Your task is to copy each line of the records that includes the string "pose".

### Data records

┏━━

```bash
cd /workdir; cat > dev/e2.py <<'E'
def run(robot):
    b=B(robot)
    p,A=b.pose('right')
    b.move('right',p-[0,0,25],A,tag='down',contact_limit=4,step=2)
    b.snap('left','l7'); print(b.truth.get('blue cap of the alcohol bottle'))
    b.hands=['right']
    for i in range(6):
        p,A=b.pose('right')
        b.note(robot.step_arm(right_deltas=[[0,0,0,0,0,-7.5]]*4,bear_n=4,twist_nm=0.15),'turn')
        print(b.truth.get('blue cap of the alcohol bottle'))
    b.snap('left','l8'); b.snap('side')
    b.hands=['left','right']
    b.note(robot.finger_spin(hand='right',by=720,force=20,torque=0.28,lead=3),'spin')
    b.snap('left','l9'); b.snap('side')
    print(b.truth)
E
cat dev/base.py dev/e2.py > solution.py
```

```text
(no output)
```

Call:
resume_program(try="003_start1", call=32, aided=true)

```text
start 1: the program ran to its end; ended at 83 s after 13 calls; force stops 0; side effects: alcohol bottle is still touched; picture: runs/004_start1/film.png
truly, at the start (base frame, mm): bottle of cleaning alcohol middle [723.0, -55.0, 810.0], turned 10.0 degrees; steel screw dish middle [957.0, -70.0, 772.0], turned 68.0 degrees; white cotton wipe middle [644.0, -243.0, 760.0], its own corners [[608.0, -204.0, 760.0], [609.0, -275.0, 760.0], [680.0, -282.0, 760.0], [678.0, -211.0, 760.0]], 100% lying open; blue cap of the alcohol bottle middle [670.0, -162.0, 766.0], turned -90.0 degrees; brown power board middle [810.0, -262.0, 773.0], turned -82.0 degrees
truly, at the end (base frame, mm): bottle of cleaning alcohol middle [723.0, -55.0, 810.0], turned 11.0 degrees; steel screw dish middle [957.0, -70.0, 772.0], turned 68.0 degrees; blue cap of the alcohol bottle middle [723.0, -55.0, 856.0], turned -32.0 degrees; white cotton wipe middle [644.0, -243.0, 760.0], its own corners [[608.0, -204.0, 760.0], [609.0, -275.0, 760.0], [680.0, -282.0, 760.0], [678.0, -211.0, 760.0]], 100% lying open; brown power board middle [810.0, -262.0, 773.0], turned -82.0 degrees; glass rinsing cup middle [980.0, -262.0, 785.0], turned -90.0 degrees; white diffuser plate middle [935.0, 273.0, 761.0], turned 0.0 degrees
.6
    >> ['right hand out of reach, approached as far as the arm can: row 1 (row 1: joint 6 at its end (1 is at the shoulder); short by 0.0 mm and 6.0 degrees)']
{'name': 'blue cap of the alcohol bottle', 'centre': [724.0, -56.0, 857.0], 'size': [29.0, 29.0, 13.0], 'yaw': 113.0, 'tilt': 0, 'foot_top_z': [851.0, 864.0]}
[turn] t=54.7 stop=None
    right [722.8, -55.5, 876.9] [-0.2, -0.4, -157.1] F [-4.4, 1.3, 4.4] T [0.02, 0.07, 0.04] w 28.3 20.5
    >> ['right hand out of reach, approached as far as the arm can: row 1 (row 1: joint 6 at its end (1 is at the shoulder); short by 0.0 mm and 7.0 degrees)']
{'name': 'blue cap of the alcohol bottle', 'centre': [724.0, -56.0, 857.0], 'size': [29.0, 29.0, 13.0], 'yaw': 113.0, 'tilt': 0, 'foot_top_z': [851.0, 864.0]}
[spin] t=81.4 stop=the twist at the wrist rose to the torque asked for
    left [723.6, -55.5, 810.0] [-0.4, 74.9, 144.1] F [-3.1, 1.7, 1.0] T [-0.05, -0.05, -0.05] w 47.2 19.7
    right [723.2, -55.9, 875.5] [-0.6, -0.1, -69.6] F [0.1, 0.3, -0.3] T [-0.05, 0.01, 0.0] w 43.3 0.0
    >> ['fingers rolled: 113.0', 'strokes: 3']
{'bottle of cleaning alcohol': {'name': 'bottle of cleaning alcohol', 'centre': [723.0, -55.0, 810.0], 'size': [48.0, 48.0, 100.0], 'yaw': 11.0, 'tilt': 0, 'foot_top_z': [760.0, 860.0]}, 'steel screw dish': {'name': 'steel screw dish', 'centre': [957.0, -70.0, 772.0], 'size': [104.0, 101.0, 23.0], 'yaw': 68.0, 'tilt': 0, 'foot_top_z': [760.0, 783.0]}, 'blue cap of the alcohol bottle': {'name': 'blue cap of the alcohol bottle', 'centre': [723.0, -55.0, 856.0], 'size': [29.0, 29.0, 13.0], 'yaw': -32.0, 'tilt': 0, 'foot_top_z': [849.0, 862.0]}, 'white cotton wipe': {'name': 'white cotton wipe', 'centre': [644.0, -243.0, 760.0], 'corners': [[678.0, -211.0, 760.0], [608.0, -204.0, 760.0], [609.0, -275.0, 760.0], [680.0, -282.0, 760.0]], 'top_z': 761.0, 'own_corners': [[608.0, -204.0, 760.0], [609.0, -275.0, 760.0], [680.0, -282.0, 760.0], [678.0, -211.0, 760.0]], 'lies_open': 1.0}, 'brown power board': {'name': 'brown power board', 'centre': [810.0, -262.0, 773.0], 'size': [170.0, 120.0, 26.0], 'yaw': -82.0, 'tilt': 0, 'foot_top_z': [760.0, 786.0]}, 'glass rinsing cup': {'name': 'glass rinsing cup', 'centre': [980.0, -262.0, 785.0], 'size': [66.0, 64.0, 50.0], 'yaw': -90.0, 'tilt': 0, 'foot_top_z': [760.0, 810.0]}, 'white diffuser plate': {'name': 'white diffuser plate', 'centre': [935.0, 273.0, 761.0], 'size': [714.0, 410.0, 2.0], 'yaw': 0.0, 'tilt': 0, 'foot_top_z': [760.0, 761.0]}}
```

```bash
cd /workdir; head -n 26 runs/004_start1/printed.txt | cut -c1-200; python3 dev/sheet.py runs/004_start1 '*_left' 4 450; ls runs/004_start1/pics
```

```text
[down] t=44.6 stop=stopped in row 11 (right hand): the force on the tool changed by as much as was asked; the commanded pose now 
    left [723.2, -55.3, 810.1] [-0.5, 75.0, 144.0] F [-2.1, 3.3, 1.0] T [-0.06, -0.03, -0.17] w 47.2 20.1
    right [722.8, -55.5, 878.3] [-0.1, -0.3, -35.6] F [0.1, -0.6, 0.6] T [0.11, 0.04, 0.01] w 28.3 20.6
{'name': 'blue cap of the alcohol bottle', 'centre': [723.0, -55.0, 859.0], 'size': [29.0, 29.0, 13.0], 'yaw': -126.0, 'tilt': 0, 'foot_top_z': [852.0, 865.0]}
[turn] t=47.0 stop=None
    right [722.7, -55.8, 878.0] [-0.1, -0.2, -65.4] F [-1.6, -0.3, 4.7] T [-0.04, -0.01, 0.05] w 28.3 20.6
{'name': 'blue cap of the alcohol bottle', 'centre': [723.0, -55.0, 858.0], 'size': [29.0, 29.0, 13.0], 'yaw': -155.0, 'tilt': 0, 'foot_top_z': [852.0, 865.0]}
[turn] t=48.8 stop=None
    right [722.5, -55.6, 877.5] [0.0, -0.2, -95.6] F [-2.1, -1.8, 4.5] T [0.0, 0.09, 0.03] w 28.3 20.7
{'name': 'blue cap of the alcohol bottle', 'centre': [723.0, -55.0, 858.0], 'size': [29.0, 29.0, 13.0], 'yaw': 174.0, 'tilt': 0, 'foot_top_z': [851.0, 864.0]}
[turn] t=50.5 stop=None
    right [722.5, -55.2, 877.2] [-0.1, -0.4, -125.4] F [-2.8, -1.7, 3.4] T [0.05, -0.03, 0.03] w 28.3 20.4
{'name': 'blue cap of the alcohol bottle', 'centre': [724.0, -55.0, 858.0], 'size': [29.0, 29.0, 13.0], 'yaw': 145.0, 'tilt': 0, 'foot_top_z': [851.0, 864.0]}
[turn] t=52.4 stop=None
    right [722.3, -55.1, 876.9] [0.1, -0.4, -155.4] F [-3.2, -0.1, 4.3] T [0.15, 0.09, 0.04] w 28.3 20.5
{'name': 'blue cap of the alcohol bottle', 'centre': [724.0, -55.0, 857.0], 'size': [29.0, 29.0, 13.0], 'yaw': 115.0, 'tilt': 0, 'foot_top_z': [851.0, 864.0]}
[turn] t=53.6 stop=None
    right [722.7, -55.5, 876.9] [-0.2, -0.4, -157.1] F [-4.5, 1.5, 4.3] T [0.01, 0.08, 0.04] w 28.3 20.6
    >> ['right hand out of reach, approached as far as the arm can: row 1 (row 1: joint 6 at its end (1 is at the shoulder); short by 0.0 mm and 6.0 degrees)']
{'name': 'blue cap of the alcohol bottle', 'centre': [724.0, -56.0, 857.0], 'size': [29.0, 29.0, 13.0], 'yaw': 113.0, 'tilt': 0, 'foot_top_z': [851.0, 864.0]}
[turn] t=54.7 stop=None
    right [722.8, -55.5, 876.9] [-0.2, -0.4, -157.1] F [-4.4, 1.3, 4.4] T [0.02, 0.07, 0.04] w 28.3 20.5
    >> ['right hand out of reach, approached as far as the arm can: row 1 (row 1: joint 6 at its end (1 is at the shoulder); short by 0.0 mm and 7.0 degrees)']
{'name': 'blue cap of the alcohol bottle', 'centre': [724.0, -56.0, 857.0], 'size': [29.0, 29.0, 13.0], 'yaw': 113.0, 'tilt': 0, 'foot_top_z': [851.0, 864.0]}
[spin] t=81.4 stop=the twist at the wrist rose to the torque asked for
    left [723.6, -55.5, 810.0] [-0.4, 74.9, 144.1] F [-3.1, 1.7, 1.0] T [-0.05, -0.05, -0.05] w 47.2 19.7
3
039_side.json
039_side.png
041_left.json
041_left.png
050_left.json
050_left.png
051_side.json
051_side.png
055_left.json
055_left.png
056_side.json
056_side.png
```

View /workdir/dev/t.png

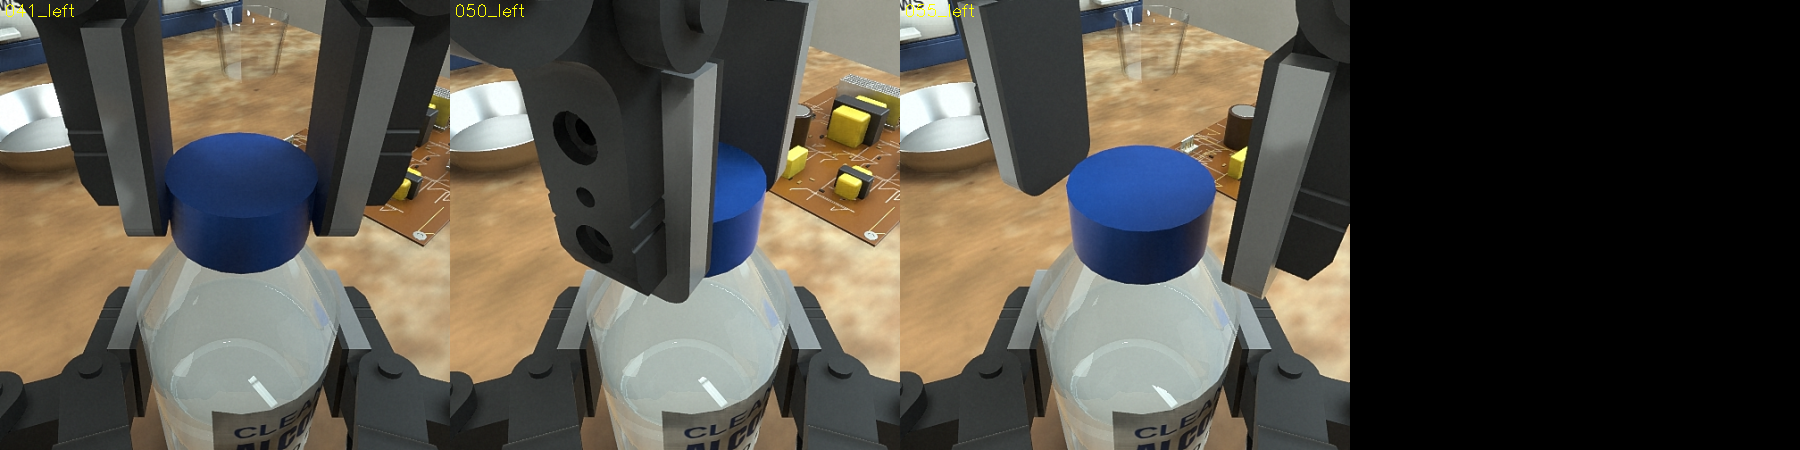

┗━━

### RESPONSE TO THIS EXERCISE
    p,A=b.pose('right')
        p,A=b.pose('right')
[down] t=44.6 stop=stopped in row 11 (right hand): the force on the tool changed by as much as was asked; the commanded pose now 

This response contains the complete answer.